C’était une de ses plus douces manies pour se calmer les nerfs. Il m’accueillit d’un sourire.
— Eh ! oui, mon cher ami, il faut avant tout de la précision. Une carte judicieusement placée en supporte une seconde, et ainsi de suite. Ne m’attendez pas, Hastings, allez vous coucher, ce petit manège me calme l’esprit.
À cinq heures du matin environ, je fus réveillé en sursaut par Poirot qui, la mine réjouie, se tenait auprès de moi.
— Vous aviez raison, mon cher. Vous voyiez juste, je rends hommage à votre perspicacité.

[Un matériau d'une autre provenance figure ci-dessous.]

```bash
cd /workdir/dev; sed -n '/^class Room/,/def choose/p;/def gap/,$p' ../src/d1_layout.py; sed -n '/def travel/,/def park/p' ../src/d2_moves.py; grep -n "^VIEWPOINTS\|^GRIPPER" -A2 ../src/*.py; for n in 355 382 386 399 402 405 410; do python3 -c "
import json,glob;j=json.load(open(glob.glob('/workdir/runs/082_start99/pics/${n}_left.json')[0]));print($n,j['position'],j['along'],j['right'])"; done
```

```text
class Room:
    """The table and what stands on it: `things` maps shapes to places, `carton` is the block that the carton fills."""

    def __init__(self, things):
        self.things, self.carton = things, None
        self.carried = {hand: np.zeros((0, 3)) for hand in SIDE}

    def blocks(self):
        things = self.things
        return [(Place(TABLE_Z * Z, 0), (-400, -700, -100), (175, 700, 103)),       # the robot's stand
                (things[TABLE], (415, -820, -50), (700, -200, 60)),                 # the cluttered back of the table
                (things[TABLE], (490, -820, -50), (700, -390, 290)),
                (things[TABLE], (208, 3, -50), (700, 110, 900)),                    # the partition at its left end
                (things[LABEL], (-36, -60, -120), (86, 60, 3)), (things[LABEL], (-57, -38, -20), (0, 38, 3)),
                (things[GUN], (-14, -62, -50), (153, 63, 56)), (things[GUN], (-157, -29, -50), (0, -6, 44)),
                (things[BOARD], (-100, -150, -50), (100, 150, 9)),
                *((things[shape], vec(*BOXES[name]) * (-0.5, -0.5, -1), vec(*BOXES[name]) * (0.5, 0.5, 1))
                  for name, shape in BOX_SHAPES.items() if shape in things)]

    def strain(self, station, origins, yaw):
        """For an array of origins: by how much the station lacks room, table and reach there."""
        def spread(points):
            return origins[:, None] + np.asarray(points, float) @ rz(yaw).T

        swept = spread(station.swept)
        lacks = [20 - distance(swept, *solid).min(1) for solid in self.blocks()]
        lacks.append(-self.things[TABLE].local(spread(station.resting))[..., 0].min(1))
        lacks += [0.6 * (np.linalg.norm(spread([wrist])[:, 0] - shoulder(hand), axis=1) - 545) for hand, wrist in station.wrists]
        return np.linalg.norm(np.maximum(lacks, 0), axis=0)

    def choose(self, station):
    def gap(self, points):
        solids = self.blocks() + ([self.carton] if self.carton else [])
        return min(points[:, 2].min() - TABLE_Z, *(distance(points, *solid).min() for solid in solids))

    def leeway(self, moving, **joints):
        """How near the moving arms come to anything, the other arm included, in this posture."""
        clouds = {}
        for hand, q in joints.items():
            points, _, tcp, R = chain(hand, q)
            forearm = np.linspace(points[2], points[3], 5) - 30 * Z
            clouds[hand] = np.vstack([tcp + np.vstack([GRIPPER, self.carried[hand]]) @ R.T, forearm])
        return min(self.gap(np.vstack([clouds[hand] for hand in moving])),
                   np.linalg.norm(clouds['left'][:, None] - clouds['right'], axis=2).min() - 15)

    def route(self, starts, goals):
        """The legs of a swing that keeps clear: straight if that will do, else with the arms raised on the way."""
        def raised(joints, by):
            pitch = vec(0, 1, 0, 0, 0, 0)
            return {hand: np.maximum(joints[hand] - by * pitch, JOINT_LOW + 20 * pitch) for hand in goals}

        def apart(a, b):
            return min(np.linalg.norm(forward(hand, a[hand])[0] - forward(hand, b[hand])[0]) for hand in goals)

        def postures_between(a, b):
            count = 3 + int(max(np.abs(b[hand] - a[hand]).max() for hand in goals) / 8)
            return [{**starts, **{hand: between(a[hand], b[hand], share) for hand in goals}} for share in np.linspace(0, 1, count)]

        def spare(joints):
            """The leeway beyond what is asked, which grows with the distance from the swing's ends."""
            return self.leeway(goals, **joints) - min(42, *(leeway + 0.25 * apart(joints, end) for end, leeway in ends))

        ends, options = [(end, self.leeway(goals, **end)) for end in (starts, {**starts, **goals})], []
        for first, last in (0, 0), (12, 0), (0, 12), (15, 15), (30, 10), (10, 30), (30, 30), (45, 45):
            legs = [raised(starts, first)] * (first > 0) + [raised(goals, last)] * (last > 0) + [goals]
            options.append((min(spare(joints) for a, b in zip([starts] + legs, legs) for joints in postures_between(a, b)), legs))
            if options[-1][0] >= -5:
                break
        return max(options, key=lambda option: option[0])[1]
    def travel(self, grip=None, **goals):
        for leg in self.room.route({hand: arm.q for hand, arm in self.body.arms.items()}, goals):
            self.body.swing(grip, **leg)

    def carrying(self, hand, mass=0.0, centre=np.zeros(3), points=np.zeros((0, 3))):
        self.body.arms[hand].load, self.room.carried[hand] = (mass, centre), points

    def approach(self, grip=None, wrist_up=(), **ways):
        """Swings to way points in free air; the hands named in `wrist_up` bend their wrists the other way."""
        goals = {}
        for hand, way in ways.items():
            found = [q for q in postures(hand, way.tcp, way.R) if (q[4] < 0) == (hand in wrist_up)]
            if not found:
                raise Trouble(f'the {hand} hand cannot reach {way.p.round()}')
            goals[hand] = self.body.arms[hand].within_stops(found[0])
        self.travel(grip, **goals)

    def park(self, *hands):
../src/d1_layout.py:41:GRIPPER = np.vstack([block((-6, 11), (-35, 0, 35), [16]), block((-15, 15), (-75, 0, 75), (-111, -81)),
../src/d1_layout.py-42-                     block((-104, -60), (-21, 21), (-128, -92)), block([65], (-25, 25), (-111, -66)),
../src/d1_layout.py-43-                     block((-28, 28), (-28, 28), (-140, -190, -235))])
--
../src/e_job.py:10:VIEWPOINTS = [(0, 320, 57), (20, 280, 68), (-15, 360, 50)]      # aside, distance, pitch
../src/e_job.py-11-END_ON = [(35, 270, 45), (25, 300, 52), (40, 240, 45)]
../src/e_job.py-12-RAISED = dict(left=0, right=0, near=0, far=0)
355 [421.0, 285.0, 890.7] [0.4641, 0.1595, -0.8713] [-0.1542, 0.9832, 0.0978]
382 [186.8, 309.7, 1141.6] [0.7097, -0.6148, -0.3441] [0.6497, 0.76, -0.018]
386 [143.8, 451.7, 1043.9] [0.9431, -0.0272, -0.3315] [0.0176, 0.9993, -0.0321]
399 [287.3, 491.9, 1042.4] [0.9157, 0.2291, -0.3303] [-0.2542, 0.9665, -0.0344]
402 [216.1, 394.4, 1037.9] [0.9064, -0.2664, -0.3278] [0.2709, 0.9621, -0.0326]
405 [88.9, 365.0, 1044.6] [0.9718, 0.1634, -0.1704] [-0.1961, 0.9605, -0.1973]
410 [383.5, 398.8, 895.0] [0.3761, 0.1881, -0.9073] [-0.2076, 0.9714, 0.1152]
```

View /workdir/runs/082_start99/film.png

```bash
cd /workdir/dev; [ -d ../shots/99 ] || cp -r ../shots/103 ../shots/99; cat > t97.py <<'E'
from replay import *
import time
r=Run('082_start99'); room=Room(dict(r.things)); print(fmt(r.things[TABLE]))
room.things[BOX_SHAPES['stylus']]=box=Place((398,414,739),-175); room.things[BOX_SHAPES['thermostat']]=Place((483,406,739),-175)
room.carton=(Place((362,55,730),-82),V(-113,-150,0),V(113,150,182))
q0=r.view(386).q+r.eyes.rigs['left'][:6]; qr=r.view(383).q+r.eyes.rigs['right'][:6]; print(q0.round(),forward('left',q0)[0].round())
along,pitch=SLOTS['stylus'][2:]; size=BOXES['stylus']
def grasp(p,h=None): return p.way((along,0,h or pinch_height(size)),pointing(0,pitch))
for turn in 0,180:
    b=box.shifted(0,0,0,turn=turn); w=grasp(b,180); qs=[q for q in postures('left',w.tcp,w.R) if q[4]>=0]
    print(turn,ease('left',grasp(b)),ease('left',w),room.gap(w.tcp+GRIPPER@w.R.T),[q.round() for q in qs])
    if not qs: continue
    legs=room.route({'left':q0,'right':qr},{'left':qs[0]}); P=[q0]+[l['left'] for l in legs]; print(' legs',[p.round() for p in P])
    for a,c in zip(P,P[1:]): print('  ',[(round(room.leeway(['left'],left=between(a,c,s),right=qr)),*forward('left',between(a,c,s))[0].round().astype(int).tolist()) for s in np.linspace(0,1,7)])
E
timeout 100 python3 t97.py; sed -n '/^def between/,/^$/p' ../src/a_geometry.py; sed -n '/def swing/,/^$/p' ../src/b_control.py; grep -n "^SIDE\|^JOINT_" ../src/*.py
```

Je me frottai les yeux, encore gonflés de sommeil.
— « Les ténèbres précèdent toujours l’aube », avez-vous dit. Eh bien ! c’est exact, l’aube vient de poindre.
Je tournai mon regard vers la fenêtre, par laquelle, en effet, le jour commençait de pénétrer dans ma chambre.
— Non ! Non ! Hastings ! C’est dans mon esprit, dans mes petites cellules grises que les premières lueurs font leur apparition.
Après une pause, il continua, toujours calme :
— Mademoiselle est morte.
— Quoi ? m’écriai-je, cette fois les yeux grands ouverts.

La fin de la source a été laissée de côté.